Ivan Nikolayevich Karnilin (Иван Николаевич Карнилин, born 17 January 1957) is a Russian politician. He served as head of Nizhny Novgorod.

== Early life ==
Ivan Nikolayevich Karnilin was born in the village of Krasnoye, Sechenovsky District, Gorky Oblast.

He worked at Gorky Automobile Plant as a stamp repair mechanic.

In the spring of 1975 he was drafted into the army, where he served in the communications troops.

== Career ==
In 1978, he began working at the Teploobmennik plant as a technologist and head of tool shop 42. From 1980 to 1985, he served as the First Secretary of the Komsomol Committee of the Teploobmennik Plant. In 1980, he joined the Communist Party of the Soviet Union. In 1982, he graduated from Gorky Polytechnic Institute with a degree in mechanical engineering. From 1985 to 1987, he worked as Head of Department and Head of Tool Shop at the Teploobmennik plant. From 1987 to 1994, he served as deputy chairman of the Leninsky District Executive Committee and deputy head of the Leninsky District Administration.

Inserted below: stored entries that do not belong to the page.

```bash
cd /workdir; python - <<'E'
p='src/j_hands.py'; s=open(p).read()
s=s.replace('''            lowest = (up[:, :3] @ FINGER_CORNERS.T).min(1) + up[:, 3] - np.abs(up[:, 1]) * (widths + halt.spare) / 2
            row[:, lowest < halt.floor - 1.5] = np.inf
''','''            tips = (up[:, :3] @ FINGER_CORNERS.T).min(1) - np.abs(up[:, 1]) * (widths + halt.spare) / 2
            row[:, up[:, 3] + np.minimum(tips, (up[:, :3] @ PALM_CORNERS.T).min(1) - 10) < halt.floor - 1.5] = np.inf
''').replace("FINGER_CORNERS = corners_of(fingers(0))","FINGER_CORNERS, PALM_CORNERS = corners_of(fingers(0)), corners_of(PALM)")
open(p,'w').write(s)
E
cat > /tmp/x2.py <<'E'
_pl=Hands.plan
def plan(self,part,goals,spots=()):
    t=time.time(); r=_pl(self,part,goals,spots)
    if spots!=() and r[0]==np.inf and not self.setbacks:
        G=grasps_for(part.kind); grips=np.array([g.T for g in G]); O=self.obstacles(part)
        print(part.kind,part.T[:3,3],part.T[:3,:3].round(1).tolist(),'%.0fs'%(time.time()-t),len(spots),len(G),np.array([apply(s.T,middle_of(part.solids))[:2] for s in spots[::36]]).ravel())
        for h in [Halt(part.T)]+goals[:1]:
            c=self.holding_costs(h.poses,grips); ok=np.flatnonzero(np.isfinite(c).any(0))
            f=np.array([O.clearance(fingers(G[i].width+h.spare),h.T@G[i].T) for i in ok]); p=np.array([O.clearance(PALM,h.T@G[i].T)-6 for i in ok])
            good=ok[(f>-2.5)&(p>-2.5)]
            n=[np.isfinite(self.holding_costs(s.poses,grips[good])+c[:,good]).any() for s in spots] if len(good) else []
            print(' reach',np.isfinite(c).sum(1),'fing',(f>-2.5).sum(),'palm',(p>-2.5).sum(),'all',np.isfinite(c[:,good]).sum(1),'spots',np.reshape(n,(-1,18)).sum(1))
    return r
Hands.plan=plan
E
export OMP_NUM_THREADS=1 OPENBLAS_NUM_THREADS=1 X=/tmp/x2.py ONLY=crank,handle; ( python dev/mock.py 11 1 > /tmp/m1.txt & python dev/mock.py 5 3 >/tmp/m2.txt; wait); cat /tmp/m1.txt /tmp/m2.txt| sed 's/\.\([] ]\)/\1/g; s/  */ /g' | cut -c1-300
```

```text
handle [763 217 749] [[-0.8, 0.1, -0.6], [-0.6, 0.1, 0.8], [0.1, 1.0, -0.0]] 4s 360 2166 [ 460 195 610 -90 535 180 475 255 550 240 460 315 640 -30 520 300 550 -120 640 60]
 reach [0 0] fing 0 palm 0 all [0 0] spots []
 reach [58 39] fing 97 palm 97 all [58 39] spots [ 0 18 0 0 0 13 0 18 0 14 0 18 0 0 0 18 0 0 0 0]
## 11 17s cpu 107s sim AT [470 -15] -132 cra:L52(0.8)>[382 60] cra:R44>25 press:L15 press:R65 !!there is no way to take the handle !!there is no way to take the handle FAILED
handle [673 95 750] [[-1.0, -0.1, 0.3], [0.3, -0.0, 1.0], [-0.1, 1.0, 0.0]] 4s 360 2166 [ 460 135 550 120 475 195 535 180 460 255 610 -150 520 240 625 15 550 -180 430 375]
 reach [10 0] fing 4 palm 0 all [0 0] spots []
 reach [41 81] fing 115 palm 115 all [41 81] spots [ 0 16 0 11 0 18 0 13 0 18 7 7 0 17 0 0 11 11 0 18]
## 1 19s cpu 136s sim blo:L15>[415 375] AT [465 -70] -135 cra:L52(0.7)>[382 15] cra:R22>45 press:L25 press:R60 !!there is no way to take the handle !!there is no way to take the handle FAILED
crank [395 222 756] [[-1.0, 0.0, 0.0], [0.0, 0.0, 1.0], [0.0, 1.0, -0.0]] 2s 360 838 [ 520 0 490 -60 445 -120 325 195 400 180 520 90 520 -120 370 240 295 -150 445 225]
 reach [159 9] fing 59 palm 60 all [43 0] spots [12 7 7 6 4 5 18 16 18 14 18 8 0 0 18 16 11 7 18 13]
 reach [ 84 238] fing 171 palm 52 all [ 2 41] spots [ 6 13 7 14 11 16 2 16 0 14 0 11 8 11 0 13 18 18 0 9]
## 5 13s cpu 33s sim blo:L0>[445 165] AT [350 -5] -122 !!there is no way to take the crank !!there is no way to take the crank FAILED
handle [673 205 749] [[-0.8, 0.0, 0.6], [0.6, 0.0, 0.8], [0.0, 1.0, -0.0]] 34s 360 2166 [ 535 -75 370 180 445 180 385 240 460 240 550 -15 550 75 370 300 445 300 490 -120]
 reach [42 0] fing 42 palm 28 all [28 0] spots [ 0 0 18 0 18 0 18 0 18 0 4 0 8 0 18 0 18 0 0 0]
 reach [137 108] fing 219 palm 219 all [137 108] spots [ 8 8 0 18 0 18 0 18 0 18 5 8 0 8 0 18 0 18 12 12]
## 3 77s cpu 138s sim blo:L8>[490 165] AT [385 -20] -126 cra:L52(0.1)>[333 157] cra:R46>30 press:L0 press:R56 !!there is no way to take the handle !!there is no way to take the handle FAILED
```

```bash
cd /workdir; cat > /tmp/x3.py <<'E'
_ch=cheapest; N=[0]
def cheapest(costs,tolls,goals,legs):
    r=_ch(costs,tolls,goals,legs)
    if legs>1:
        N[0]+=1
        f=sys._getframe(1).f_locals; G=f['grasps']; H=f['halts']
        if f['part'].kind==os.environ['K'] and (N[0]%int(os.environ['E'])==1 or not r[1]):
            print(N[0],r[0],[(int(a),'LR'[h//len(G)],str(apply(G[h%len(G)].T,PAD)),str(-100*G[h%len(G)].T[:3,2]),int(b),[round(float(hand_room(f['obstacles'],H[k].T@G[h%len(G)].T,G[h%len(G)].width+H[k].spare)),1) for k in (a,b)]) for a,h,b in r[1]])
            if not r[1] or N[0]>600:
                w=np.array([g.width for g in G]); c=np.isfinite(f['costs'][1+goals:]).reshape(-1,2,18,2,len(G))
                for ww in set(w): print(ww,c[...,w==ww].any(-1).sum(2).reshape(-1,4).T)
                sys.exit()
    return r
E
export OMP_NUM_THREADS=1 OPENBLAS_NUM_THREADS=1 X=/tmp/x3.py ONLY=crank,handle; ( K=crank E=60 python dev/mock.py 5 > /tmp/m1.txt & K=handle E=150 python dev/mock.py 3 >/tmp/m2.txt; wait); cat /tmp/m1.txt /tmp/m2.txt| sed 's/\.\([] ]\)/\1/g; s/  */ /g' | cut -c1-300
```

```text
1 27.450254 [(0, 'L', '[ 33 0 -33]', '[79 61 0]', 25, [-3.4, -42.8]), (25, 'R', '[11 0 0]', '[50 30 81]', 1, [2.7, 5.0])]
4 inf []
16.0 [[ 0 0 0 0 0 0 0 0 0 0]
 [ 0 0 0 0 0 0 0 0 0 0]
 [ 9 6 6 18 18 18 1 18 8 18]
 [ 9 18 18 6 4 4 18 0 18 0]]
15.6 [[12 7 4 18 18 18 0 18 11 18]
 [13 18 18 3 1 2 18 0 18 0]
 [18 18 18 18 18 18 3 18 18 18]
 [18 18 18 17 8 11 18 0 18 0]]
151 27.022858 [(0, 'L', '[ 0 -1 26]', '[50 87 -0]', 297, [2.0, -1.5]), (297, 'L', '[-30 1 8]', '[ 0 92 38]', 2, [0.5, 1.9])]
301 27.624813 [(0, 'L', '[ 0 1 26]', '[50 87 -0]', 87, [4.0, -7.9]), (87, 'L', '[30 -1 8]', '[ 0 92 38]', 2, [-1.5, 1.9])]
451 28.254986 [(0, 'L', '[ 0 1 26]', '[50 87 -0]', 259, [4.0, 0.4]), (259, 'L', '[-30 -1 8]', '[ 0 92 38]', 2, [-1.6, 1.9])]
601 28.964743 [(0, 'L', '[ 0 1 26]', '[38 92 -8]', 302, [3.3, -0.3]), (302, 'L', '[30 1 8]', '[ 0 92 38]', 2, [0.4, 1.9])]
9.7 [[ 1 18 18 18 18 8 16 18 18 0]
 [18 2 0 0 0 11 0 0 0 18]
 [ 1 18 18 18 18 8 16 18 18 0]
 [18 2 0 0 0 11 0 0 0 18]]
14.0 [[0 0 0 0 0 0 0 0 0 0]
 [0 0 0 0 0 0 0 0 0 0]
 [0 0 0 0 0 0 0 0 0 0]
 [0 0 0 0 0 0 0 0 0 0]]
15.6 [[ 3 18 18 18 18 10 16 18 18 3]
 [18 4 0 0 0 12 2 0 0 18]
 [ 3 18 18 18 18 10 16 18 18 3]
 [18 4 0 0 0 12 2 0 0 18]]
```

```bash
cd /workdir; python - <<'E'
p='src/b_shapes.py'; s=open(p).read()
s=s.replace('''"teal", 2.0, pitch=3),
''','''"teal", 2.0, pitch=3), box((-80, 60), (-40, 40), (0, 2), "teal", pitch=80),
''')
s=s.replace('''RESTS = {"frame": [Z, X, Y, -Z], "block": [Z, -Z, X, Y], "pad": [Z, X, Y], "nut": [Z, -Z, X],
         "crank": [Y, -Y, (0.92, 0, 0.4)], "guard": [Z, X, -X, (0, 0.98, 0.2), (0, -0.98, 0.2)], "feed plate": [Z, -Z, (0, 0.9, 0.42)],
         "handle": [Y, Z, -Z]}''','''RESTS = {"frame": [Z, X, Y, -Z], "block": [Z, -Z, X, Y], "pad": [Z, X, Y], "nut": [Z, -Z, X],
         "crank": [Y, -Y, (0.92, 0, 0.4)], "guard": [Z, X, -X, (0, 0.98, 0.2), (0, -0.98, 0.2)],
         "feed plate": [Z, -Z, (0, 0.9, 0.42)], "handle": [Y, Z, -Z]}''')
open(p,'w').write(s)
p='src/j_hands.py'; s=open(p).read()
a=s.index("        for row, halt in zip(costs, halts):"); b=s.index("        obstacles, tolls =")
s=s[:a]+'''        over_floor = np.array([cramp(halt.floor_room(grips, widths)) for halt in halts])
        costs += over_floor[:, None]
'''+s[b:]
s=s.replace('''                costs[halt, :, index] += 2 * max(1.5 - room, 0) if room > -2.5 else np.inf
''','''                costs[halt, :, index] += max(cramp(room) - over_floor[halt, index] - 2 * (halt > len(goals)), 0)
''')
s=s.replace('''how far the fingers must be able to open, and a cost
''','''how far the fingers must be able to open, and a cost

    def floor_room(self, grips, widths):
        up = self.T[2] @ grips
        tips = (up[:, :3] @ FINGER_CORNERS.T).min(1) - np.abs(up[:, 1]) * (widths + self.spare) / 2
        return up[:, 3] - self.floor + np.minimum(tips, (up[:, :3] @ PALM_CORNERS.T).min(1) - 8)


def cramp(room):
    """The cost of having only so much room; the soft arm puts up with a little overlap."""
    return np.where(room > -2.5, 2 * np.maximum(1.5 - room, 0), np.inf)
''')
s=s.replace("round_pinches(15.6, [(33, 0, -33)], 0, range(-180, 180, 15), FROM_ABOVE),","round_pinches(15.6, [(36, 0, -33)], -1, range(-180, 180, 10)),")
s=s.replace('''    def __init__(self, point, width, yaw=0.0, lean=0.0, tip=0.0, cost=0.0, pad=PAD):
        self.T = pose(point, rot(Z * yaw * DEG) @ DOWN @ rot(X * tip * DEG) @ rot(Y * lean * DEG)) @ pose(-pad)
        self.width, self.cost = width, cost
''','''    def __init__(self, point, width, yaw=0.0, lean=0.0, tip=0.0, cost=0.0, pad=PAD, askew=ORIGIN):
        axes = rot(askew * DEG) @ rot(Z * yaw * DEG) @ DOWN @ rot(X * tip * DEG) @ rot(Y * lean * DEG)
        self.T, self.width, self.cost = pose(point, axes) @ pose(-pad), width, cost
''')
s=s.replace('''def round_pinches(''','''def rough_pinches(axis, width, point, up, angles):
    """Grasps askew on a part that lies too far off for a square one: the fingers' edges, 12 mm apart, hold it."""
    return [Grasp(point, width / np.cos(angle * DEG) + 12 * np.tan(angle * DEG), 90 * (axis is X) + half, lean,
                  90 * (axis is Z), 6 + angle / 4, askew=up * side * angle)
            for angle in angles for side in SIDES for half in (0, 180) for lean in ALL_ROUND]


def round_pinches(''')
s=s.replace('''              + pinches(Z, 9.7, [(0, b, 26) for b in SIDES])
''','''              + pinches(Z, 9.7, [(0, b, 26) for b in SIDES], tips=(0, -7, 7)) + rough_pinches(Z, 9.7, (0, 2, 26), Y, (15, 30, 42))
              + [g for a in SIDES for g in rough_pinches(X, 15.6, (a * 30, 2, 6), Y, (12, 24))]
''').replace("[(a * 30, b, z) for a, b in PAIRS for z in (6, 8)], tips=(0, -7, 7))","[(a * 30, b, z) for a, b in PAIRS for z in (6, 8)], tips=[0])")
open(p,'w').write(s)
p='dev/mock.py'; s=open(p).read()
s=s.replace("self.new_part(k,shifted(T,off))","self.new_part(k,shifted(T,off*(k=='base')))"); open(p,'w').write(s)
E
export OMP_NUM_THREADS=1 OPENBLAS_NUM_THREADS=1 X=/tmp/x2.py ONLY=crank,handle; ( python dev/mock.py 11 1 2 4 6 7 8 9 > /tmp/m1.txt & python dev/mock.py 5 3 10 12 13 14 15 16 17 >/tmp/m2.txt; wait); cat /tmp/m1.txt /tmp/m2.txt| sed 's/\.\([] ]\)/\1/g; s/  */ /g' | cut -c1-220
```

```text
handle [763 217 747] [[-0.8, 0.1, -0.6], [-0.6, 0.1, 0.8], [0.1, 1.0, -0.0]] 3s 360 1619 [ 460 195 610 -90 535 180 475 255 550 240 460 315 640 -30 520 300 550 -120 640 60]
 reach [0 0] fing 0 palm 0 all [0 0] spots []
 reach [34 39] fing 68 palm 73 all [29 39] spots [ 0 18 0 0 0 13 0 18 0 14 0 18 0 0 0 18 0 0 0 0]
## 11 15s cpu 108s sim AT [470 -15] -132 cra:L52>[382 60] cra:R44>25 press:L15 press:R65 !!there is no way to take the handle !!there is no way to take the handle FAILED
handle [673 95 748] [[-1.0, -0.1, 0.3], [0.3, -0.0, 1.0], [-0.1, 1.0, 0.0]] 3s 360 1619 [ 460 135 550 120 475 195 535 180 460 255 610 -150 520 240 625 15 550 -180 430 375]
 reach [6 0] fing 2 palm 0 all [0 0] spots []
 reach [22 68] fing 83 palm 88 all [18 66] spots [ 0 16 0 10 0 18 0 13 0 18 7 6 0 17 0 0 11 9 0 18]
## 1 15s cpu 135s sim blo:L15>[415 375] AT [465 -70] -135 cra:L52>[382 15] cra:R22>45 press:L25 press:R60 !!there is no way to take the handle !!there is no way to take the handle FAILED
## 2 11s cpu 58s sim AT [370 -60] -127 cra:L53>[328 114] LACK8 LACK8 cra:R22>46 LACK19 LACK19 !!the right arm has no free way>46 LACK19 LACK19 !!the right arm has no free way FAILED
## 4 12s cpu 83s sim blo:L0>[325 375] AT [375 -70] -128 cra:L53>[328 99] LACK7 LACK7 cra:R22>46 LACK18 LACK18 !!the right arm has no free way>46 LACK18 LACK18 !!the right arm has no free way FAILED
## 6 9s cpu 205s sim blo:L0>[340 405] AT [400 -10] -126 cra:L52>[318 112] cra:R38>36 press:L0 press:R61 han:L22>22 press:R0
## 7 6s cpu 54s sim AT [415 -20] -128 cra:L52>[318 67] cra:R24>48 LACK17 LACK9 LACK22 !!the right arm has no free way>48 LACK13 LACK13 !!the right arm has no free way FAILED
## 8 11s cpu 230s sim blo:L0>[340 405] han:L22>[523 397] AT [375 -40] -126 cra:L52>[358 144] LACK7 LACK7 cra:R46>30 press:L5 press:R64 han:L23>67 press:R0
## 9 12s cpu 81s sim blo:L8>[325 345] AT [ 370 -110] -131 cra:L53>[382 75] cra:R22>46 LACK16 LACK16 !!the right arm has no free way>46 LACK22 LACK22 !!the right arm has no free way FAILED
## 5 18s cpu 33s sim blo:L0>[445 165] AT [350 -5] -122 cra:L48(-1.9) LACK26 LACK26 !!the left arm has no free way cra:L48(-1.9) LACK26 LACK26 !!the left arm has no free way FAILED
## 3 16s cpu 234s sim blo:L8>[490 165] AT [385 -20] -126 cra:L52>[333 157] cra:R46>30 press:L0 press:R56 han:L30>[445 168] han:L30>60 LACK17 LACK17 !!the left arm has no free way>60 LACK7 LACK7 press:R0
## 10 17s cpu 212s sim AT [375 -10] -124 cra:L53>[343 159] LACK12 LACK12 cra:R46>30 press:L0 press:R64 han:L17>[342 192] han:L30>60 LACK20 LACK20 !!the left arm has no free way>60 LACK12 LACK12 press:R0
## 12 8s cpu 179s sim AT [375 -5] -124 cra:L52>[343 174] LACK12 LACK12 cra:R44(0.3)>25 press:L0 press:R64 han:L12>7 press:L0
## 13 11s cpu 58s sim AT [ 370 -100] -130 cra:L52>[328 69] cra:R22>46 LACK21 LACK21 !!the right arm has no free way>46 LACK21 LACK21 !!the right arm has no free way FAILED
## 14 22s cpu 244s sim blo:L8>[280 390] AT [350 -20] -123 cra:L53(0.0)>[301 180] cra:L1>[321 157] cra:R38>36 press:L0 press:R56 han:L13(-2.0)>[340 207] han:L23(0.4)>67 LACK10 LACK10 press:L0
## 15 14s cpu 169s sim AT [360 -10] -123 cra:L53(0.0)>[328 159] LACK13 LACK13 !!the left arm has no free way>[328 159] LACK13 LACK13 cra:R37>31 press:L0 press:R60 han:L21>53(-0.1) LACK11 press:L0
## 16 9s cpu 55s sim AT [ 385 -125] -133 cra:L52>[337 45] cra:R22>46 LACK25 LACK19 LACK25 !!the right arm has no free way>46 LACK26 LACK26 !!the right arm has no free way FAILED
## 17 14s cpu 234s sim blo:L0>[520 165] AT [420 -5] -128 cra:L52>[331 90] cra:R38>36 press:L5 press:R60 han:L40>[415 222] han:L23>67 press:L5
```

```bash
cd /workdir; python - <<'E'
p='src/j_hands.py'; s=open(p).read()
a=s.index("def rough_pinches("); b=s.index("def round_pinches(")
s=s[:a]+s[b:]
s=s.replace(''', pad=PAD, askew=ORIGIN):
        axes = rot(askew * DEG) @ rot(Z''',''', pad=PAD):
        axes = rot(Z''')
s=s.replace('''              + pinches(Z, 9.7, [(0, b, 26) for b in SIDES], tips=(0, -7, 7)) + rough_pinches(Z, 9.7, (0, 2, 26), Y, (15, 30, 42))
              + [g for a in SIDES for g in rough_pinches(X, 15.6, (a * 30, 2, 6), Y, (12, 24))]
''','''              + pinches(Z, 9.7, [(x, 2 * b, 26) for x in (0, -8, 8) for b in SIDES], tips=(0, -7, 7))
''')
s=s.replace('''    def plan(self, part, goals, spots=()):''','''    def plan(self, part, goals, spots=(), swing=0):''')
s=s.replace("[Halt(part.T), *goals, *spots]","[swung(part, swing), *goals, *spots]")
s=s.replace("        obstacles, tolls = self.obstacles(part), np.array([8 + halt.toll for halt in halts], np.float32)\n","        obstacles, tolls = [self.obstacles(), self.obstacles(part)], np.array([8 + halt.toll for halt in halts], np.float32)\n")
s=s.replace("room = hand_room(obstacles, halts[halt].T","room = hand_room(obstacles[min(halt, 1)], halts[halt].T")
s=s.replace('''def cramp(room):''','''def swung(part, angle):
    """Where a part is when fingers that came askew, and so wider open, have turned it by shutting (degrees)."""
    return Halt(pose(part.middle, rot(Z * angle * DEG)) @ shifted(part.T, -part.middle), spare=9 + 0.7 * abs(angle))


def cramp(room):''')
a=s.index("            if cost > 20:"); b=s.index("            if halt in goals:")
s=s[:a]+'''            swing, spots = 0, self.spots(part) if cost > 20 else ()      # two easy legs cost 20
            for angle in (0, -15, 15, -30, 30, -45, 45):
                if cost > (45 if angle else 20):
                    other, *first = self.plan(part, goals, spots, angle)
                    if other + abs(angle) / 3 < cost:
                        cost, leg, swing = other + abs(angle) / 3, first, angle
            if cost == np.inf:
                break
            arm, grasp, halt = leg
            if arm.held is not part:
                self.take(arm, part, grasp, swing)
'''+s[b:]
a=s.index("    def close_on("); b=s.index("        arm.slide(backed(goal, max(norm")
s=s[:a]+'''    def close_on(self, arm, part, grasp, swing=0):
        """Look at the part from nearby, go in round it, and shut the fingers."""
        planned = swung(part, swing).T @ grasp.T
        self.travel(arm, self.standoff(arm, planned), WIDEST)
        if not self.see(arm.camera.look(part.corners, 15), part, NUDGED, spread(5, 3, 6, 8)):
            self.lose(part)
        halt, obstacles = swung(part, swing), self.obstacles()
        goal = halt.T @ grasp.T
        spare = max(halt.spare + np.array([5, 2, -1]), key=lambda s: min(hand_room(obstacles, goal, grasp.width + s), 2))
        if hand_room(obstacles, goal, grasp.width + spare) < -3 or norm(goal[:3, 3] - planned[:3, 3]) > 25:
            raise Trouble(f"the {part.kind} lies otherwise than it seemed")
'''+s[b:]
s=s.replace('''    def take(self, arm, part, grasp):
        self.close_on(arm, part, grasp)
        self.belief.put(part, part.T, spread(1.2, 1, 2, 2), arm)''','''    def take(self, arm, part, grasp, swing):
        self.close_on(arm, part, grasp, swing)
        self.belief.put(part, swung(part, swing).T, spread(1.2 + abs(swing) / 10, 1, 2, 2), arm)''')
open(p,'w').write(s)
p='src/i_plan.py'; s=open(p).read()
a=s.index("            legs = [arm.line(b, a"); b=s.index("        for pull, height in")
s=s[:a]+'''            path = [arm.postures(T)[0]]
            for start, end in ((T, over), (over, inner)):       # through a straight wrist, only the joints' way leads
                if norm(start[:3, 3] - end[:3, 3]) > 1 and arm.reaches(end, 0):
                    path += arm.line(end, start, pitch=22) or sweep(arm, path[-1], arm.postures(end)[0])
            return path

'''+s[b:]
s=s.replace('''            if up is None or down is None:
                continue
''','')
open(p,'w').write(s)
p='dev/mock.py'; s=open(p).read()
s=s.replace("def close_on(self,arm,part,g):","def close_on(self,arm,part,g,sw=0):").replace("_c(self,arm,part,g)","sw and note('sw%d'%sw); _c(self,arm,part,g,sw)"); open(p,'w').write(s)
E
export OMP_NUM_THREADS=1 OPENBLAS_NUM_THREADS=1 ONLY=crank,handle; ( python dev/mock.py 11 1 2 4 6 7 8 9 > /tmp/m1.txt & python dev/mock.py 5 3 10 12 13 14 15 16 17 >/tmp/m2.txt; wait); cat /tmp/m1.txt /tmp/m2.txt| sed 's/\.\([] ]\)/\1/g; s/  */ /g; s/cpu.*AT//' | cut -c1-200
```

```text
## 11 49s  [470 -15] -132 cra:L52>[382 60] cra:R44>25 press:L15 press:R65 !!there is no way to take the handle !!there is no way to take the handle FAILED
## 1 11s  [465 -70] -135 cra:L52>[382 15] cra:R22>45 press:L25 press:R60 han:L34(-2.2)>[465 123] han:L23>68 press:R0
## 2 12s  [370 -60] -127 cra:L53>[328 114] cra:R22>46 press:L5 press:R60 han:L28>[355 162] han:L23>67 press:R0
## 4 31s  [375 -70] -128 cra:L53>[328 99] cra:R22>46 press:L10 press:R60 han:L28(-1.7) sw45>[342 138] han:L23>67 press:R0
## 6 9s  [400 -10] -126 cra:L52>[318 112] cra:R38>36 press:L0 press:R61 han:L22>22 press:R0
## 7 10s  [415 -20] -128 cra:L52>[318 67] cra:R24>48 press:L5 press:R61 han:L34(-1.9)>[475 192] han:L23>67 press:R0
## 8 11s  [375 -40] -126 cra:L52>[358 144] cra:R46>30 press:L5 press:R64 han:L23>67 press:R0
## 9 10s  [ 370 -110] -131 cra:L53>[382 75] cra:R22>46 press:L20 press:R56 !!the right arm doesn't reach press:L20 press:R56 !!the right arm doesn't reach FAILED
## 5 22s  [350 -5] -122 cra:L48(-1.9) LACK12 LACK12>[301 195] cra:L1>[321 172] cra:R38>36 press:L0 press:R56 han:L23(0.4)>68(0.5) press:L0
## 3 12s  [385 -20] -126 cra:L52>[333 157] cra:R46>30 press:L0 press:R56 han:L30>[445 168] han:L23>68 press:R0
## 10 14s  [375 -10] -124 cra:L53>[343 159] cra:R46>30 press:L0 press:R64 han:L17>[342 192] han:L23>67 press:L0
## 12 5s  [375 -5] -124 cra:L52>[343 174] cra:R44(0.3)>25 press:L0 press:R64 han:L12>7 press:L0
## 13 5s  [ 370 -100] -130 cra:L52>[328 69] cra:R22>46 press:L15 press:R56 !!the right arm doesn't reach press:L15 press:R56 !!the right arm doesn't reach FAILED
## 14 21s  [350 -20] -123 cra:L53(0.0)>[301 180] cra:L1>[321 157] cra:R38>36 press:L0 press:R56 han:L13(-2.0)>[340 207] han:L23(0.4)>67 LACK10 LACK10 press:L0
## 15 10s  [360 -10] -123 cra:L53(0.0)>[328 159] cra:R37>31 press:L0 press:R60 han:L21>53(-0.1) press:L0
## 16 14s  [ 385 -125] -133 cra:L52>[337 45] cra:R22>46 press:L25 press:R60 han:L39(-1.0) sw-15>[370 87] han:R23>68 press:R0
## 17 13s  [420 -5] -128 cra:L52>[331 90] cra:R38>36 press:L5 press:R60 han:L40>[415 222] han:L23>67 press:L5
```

From 2010 to 2015, he was Deputy General Director of TekhnoMashHolding CJSC. The company closed in 2013 with a loss of 159.6 million rubles. However, it became profitable in 2014.

In 2014, as a city council member, Karnilin declared income in the amount of 788,500 rubles from TekhnoMashHolding CJSC, the city council, and VIKA LLC. His property list included two land plots in the Gorodetsky and Kstovsky districts (916m^{2}, 1,977m^{2}), 1/4 share in the right to an apartment (287.5m^{2}), a residential building (120.7m^{2}), and a Toyota Land Cruiser 200. Karnilin, together with his brothers Vladimir and Igor Korolev, were co-owners of VIKA LLC and the Aleksandrovsky Sad hotel complex at the St. George's Congress in Nizhny Novgorod. The organization's net profit for 2015 was 1.4 million rubles. Nizhny Novgorod Insurance Company Granit LLC was excluded from incorporation on 11 August 2016.

=== Political activity ===
In 1994, he was elected a deputy of the Nizhny Novgorod City Duma. From 1994 to 2010, he was chairman of the Nizhny Novgorod City Duma. In 2010, he was re-elected to the City Duma, where he worked as part of the standing commission on budget, financial, and tax policy.

From 7 October 2015 to 23 May 2017, he was head of Nizhny Novgorod. On 23 May 2017, he wrote a statement asking to be dismissed from the post. On 24 May, the resignation was accepted by the deputies of the Nizhny Novgorod City Duma.

== Family ==
He was married to Albina Karnilina, with whom he had a daughter, Irina Ovchinnikova (Karnilina), and a son, Nikolay Karnilin. They have been divorced since March 2015.

== Scandals ==
In December 2016, opposition leader Alexei Navalny published a video of his investigation into Ivan Karnilin. In the video, Navalny revealed that Karnilin's wife purchased two apartments in Miami in 2013 and 2014 for a total amount of almost US$2 million.